The submissions by counsel who appeared on the plea were careful and thorough. Counsel acknowledged that the offences were very serious and made it clear that the thrust of his submissions was directed towards an outcome of detention in a youth training centre. To that end counsel tendered medical and psychological reports and a juvenile justice report. He supplemented those reports with oral evidence from the respondent’s girlfriend and his mother, the latter’s evidence being particularly powerful as to the effect of his remand in custody in an adult prison for some two months after his arrest. In addition, evidence was given by a court advice officer of the Juvenile Justice Unit at the Melbourne Magistrates’ Court, who said that whilst he was in custody in Malmsbury Juvenile Justice Centre there was real concern that the respondent might be suicidal. The witness said that the respondent would be “extremely vulnerable” in an adult prison.
That evidence was significant and merited weight being given to it.

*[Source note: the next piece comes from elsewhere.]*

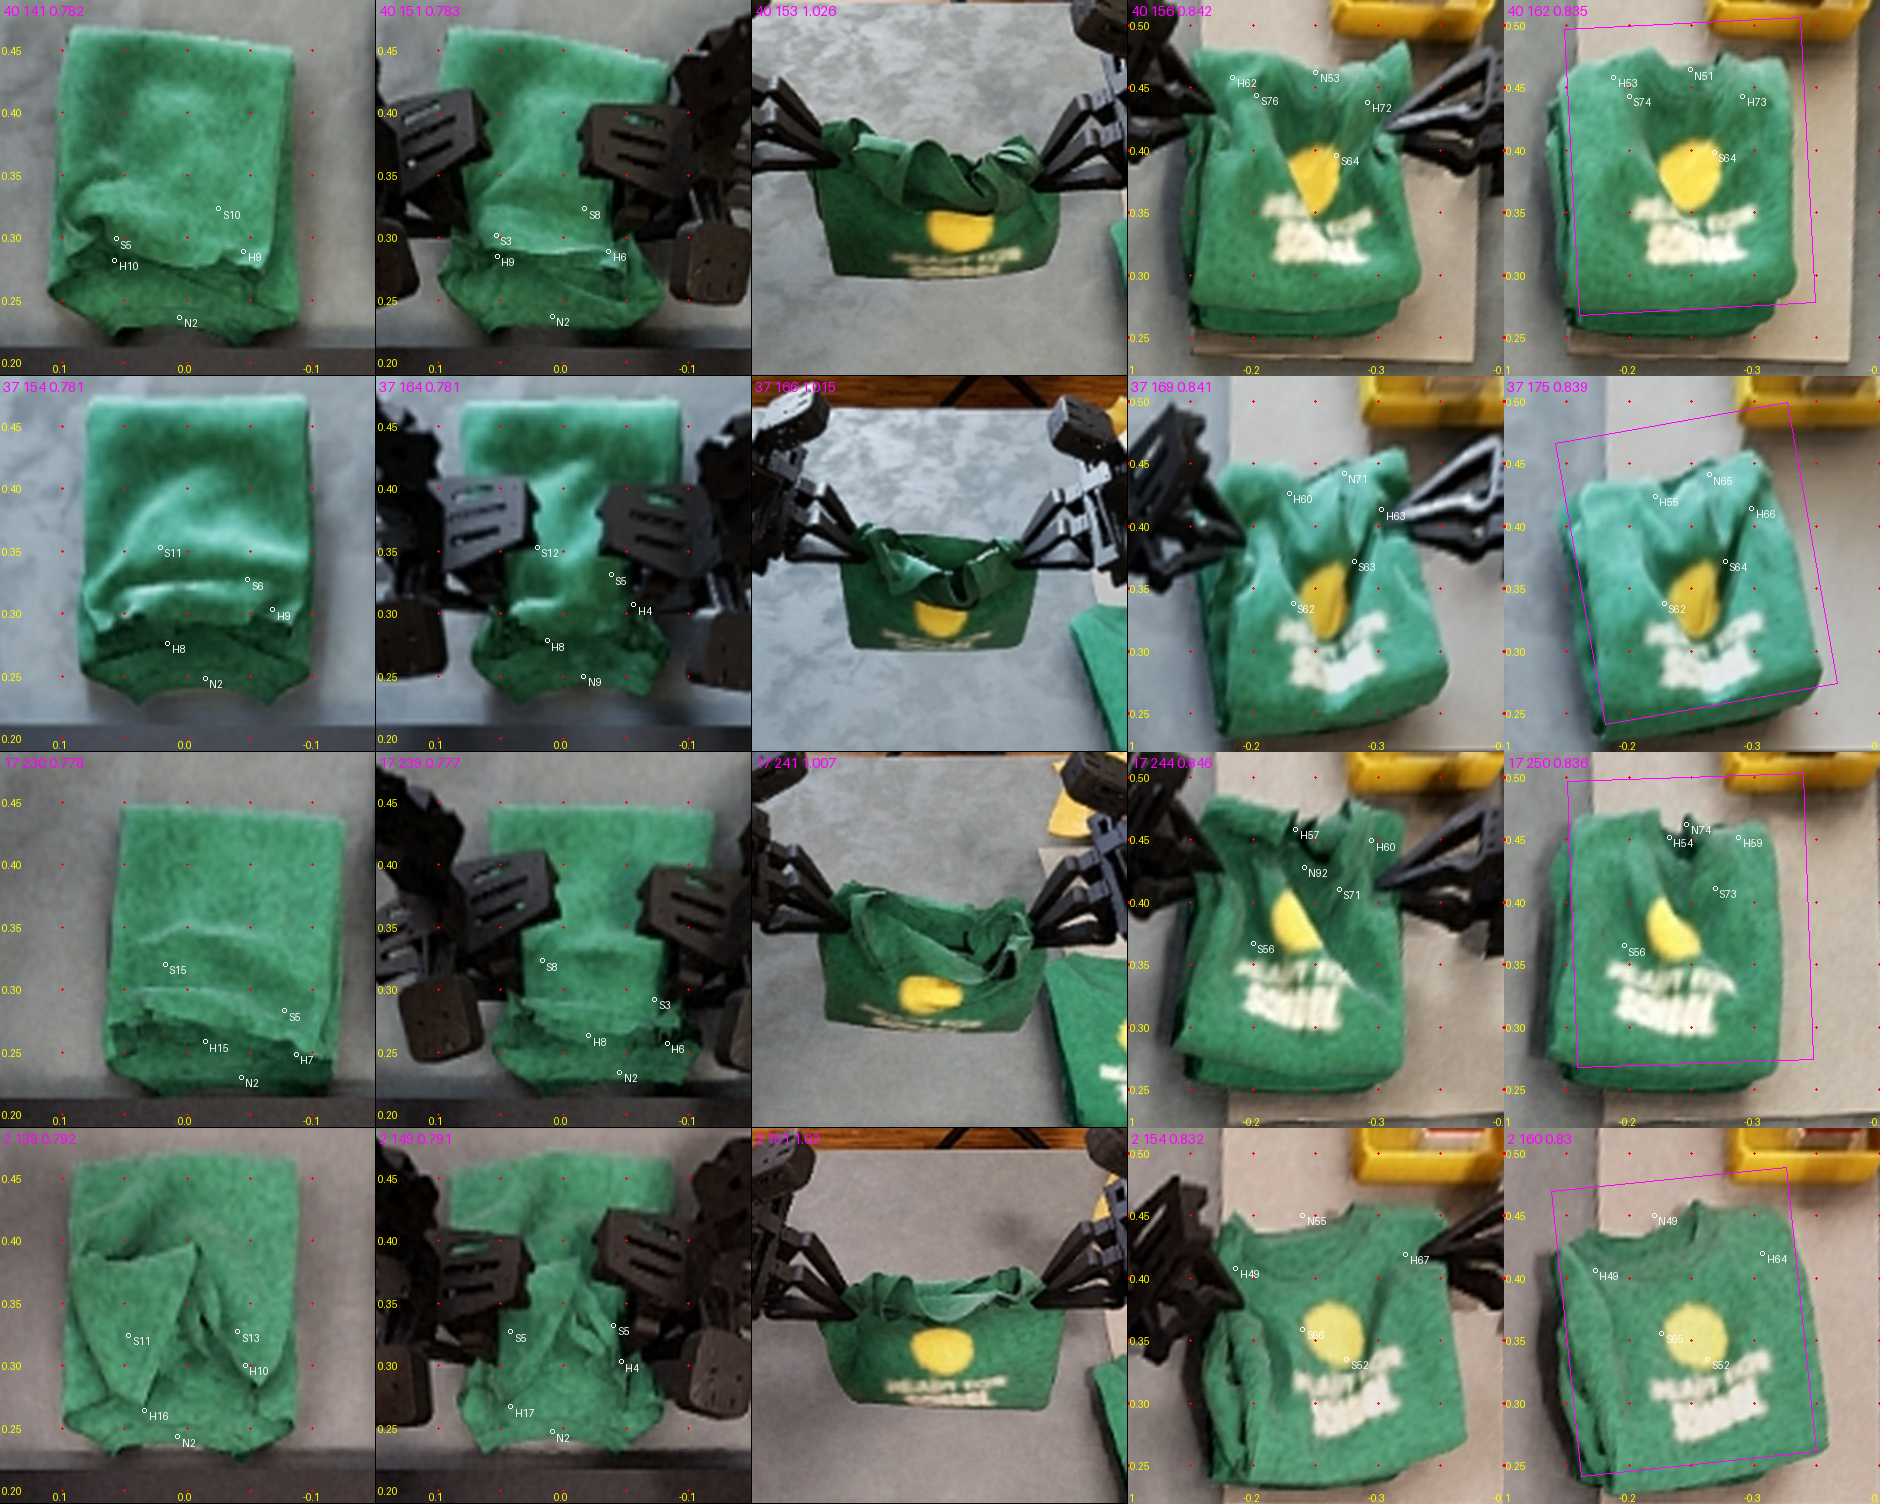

I would be slow to intervene on a Director’s appeal, in these circumstances, but notwithstanding the care taken by the judge I am persuaded that in the result she fell into error. That there was error in the sentencing discretion may be seen by the fact that the sentences imposed did not include any cumulation on count 3, in
recognition of the serious injury that had been intentionally caused on the first occasion. Had there been any cumulation, at all, then the total effective sentence must have exceeded the three year threshold for imprisonment in a youth training centre.
One additional matter which troubled me during the hearing of the appeal was the fact that despite the first robbery episode leading to the serious injury of a victim the respondent joined in on two further occasions of armed robberies in the homes of victims, on the last occasion being armed with a tomahawk, and yet the same sentences for armed robbery and aggravated burglary were imposed for each occasion. I expressed the view that by the third occasion a greater sentence might have been expected for those offences than was imposed for the first occasion. Although I am still inclined to that view, I accept that in some ways the first offence was much more serious than the subsequent offences, and in the circumstances I am content to endorse the approach to re-sentencing which has been proposed by Callaway, J.A.
Otherwise, for the reasons given by Callaway, J.A., I agree that the appeal ought be allowed and the respondent be re-sentenced as his Honour has proposed. I also endorse his Honour’s recommendation to the Adult Parole Board that it consider transferring the respondent to a youth training centre pursuant to s.244 of the Children and Young Persons Act 1989. In that regard I note the evidence of Mr Gene Bell, the court advice officer to whom I earlier referred, and his evidence of the respondent being impressionable and at risk of acting inappropriately in an adult prison, so much so as to “place him at risk quite significantly”.
NETTLE, J.A.:
I agree with Callaway, J.A. that the appeal should be allowed and that the respondent should be re-sentenced as his Honour has proposed.